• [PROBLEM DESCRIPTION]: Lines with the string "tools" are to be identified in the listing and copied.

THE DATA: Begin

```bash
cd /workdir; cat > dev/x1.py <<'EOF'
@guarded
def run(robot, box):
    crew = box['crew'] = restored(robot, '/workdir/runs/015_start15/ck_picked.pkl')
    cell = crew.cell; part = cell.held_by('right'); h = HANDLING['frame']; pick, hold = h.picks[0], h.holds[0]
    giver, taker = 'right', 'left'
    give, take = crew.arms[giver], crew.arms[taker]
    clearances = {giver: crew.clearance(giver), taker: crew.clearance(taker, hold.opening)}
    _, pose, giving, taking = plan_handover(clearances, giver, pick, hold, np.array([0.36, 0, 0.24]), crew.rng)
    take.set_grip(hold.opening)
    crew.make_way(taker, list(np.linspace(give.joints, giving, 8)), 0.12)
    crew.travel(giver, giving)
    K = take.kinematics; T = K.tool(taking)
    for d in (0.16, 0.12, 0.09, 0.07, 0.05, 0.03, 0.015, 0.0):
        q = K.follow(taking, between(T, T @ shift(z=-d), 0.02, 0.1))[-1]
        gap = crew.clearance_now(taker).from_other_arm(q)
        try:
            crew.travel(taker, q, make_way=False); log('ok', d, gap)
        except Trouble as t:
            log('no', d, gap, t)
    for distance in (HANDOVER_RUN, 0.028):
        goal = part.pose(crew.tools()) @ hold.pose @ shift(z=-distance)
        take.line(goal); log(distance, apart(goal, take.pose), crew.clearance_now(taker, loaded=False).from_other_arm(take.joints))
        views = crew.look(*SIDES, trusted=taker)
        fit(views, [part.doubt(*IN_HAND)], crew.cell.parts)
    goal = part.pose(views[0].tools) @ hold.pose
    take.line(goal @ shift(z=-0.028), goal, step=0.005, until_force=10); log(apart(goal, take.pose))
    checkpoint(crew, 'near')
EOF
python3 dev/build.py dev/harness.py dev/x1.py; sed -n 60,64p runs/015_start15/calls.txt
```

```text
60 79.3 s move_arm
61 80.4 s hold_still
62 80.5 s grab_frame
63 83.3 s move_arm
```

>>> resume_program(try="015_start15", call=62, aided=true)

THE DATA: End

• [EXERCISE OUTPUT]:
        goal = part.pose(crew.tools()) @ hold.pose @ shift(z=-distance)
    goal = part.pose(views[0].tools) @ hold.pose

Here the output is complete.